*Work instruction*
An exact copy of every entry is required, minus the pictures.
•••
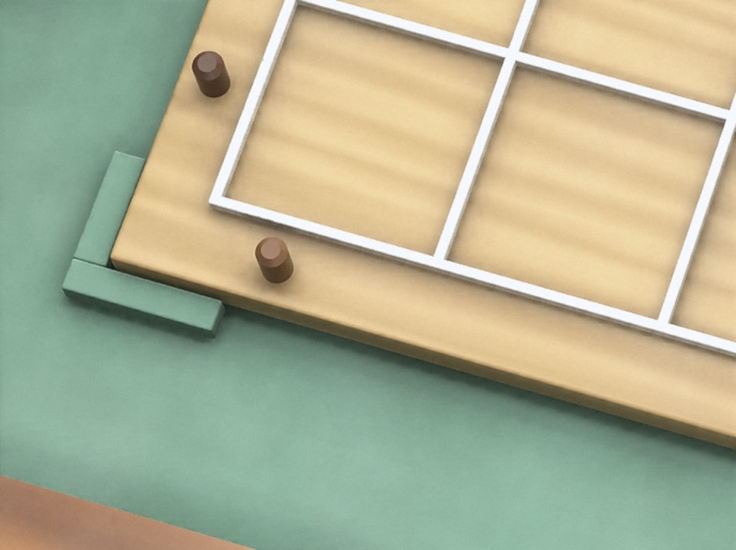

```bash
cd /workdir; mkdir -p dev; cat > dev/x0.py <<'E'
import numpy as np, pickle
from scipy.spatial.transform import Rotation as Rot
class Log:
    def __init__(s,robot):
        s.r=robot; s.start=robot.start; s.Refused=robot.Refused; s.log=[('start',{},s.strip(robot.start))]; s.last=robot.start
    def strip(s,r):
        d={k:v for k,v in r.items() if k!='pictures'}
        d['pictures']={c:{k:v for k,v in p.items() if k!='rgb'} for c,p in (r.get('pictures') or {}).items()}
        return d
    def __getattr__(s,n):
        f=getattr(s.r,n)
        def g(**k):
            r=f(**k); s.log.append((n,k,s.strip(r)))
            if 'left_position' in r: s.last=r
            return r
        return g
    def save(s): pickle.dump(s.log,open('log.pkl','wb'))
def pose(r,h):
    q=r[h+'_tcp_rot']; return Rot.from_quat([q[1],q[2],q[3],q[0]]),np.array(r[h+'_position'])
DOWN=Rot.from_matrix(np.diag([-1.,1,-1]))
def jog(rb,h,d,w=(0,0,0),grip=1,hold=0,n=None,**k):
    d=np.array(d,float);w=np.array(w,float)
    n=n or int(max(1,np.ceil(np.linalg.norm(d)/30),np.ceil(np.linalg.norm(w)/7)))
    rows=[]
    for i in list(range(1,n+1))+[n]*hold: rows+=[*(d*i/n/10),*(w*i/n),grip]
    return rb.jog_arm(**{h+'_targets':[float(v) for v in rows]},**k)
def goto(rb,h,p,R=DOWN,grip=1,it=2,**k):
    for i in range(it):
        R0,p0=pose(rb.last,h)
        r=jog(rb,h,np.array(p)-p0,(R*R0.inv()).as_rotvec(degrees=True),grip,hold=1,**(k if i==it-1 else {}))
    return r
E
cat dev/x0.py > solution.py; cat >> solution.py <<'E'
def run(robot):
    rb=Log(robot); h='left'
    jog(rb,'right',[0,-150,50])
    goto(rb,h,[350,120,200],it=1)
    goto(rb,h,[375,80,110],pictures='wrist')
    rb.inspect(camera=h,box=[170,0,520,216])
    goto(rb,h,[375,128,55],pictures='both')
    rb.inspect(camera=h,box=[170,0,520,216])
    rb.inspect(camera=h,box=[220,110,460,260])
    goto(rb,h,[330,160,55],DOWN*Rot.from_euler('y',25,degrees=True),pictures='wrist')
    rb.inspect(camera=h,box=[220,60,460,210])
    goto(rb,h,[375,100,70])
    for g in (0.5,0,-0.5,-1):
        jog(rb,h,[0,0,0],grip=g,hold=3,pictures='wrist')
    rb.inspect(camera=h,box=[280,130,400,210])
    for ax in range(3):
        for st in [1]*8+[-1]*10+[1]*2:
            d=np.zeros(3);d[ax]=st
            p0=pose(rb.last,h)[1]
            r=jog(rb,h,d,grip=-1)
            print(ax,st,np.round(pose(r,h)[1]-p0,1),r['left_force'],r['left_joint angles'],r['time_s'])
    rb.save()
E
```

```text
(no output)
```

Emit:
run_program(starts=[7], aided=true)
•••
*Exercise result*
```bash
cd /workdir; mkdir -p dev; cat > dev/x0.py <<'E'
import numpy as np, pickle
from scipy.spatial.transform import Rotation as Rot
class Log:
    def __init__(s,robot):
        s.r=robot; s.start=robot.start; s.Refused=robot.Refused; s.log=[('start',{},s.strip(robot.start))]; s.last=robot.start
    def strip(s,r):
        d={k:v for k,v in r.items() if k!='pictures'}
        d['pictures']={c:{k:v for k,v in p.items() if k!='rgb'} for c,p in (r.get('pictures') or {}).items()}
        return d
    def __getattr__(s,n):
        f=getattr(s.r,n)
        def g(**k):
            r=f(**k); s.log.append((n,k,s.strip(r)))
            if 'left_position' in r: s.last=r
            return r
        return g
    def save(s): pickle.dump(s.log,open('log.pkl','wb'))
def pose(r,h):
    q=r[h+'_tcp_rot']; return Rot.from_quat([q[1],q[2],q[3],q[0]]),np.array(r[h+'_position'])
DOWN=Rot.from_matrix(np.diag([-1.,1,-1]))
def jog(rb,h,d,w=(0,0,0),grip=1,hold=0,n=None,**k):
    d=np.array(d,float);w=np.array(w,float)
    n=n or int(max(1,np.ceil(np.linalg.norm(d)/30),np.ceil(np.linalg.norm(w)/7)))
    rows=[]
    for i in list(range(1,n+1))+[n]*hold: rows+=[*(d*i/n/10),*(w*i/n),grip]
    return rb.jog_arm(**{h+'_targets':[float(v) for v in rows]},**k)
def goto(rb,h,p,R=DOWN,grip=1,it=2,**k):
    for i in range(it):
        R0,p0=pose(rb.last,h)
        r=jog(rb,h,np.array(p)-p0,(R*R0.inv()).as_rotvec(degrees=True),grip,hold=1,**(k if i==it-1 else {}))
    return r
E
cat dev/x0.py > solution.py; cat >> solution.py <<'E'
def run(robot):
    rb=Log(robot); h='left'
    jog(rb,'right',[0,-150,50])
    goto(rb,h,[350,120,200],it=1)
    goto(rb,h,[375,80,110],pictures='wrist')
    rb.inspect(camera=h,box=[170,0,520,216])
    goto(rb,h,[375,128,55],pictures='both')
    rb.inspect(camera=h,box=[170,0,520,216])
    rb.inspect(camera=h,box=[220,110,460,260])
    goto(rb,h,[330,160,55],DOWN*Rot.from_euler('y',25,degrees=True),pictures='wrist')
    rb.inspect(camera=h,box=[220,60,460,210])
    goto(rb,h,[375,100,70])
    for g in (0.5,0,-0.5,-1):
        jog(rb,h,[0,0,0],grip=g,hold=3,pictures='wrist')
    rb.inspect(camera=h,box=[280,130,400,210])
    for ax in range(3):
        for st in [1]*8+[-1]*10+[1]*2:
            d=np.zeros(3);d[ax]=st
            p0=pose(rb.last,h)[1]
            r=jog(rb,h,d,grip=-1)
            print(ax,st,np.round(pose(r,h)[1]-p0,1),r['left_force'],r['left_joint angles'],r['time_s'])
    rb.save()
E
```

```text
(no output)
```

Emit:
run_program(starts=[7], aided=true)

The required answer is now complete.